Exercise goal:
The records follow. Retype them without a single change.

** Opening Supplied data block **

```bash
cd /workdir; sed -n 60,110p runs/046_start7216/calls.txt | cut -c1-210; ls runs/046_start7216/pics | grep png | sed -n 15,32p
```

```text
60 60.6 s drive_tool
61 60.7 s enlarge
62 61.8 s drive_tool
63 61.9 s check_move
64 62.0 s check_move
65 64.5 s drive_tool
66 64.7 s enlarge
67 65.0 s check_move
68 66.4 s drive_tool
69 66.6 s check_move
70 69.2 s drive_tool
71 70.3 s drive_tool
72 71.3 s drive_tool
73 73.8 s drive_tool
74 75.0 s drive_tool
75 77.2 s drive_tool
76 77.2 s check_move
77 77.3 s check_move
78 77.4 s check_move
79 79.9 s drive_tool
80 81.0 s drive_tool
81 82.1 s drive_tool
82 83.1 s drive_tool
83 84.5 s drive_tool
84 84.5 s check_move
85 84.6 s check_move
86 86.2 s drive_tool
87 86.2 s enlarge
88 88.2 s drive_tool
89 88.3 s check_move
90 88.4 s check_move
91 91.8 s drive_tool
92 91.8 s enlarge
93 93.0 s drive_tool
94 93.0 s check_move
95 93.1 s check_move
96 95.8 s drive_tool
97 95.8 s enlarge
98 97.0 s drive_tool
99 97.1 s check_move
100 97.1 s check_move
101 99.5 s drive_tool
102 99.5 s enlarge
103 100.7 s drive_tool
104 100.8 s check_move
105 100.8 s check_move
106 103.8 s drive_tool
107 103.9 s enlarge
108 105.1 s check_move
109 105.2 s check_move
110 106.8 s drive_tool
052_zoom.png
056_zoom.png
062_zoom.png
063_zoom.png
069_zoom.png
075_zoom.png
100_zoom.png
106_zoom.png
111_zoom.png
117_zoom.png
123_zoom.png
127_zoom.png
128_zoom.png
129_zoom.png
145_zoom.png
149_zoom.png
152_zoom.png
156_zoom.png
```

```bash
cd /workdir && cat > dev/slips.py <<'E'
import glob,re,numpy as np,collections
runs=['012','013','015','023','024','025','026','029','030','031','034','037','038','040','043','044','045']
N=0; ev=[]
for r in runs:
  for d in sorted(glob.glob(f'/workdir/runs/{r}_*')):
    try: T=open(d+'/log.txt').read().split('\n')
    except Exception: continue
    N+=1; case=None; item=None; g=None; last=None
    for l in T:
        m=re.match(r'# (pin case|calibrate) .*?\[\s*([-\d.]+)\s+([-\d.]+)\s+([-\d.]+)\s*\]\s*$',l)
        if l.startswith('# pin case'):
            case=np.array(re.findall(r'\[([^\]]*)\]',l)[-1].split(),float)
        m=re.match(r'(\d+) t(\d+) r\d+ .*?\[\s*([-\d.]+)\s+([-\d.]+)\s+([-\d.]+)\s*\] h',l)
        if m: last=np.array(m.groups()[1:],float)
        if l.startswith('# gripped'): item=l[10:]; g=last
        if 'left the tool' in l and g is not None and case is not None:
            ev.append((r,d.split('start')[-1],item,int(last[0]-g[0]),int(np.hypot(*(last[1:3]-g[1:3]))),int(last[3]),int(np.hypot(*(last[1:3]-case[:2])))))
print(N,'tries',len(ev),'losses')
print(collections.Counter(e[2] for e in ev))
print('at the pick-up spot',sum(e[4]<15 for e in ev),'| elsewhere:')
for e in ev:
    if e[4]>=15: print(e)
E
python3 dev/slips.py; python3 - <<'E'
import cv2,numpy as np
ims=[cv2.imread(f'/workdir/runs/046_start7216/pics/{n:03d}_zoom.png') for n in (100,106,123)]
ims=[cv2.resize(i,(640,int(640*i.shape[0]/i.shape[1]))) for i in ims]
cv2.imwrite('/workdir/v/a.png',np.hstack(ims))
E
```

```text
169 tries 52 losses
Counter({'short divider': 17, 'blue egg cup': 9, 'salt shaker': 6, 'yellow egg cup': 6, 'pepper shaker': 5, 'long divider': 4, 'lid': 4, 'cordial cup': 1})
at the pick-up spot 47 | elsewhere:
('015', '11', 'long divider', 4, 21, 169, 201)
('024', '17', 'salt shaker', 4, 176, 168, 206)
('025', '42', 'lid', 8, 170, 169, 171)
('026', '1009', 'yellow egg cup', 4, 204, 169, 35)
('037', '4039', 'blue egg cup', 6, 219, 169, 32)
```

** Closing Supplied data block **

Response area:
```bash
cd /workdir; sed -n 60,110p runs/046_start7216/calls.txt | cut -c1-210; ls runs/046_start7216/pics | grep png | sed -n 15,32p
```

```text
60 60.6 s drive_tool
61 60.7 s enlarge
62 61.8 s drive_tool
63 61.9 s check_move
64 62.0 s check_move
65 64.5 s drive_tool
66 64.7 s enlarge
67 65.0 s check_move
68 66.4 s drive_tool
69 66.6 s check_move
70 69.2 s drive_tool
71 70.3 s drive_tool
72 71.3 s drive_tool
73 73.8 s drive_tool
74 75.0 s drive_tool
75 77.2 s drive_tool
76 77.2 s check_move
77 77.3 s check_move
78 77.4 s check_move
79 79.9 s drive_tool
80 81.0 s drive_tool
81 82.1 s drive_tool
82 83.1 s drive_tool
83 84.5 s drive_tool
84 84.5 s check_move
85 84.6 s check_move
86 86.2 s drive_tool
87 86.2 s enlarge
88 88.2 s drive_tool
89 88.3 s check_move
90 88.4 s check_move
91 91.8 s drive_tool
92 91.8 s enlarge
93 93.0 s drive_tool
94 93.0 s check_move
95 93.1 s check_move
96 95.8 s drive_tool
97 95.8 s enlarge
98 97.0 s drive_tool
99 97.1 s check_move
100 97.1 s check_move
101 99.5 s drive_tool
102 99.5 s enlarge
103 100.7 s drive_tool
104 100.8 s check_move
105 100.8 s check_move
106 103.8 s drive_tool
107 103.9 s enlarge
108 105.1 s check_move
109 105.2 s check_move
110 106.8 s drive_tool
052_zoom.png
056_zoom.png
062_zoom.png
063_zoom.png
069_zoom.png
075_zoom.png
100_zoom.png
106_zoom.png
111_zoom.png
117_zoom.png
123_zoom.png
127_zoom.png
128_zoom.png
129_zoom.png
145_zoom.png
149_zoom.png
152_zoom.png
156_zoom.png
```

```bash
cd /workdir && cat > dev/slips.py <<'E'
import glob,re,numpy as np,collections
runs=['012','013','015','023','024','025','026','029','030','031','034','037','038','040','043','044','045']
N=0; ev=[]
for r in runs:
  for d in sorted(glob.glob(f'/workdir/runs/{r}_*')):
    try: T=open(d+'/log.txt').read().split('\n')
    except Exception: continue
    N+=1; case=None; item=None; g=None; last=None
    for l in T:
        m=re.match(r'# (pin case|calibrate) .*?\[\s*([-\d.]+)\s+([-\d.]+)\s+([-\d.]+)\s*\]\s*$',l)
        if l.startswith('# pin case'):
            case=np.array(re.findall(r'\[([^\]]*)\]',l)[-1].split(),float)
        m=re.match(r'(\d+) t(\d+) r\d+ .*?\[\s*([-\d.]+)\s+([-\d.]+)\s+([-\d.]+)\s*\] h',l)
        if m: last=np.array(m.groups()[1:],float)
        if l.startswith('# gripped'): item=l[10:]; g=last
        if 'left the tool' in l and g is not None and case is not None:
            ev.append((r,d.split('start')[-1],item,int(last[0]-g[0]),int(np.hypot(*(last[1:3]-g[1:3]))),int(last[3]),int(np.hypot(*(last[1:3]-case[:2])))))
print(N,'tries',len(ev),'losses')
print(collections.Counter(e[2] for e in ev))
print('at the pick-up spot',sum(e[4]<15 for e in ev),'| elsewhere:')
for e in ev:
    if e[4]>=15: print(e)
E
python3 dev/slips.py; python3 - <<'E'
import cv2,numpy as np
ims=[cv2.imread(f'/workdir/runs/046_start7216/pics/{n:03d}_zoom.png') for n in (100,106,123)]
ims=[cv2.resize(i,(640,int(640*i.shape[0]/i.shape[1]))) for i in ims]
cv2.imwrite('/workdir/v/a.png',np.hstack(ims))
E
```

```text
169 tries 52 losses
Counter({'short divider': 17, 'blue egg cup': 9, 'salt shaker': 6, 'yellow egg cup': 6, 'pepper shaker': 5, 'long divider': 4, 'lid': 4, 'cordial cup': 1})
at the pick-up spot 47 | elsewhere:
('015', '11', 'long divider', 4, 21, 169, 201)
('024', '17', 'salt shaker', 4, 176, 168, 206)
('025', '42', 'lid', 8, 170, 169, 171)
('026', '1009', 'yellow egg cup', 4, 204, 169, 35)
('037', '4039', 'blue egg cup', 6, 219, 169, 32)
```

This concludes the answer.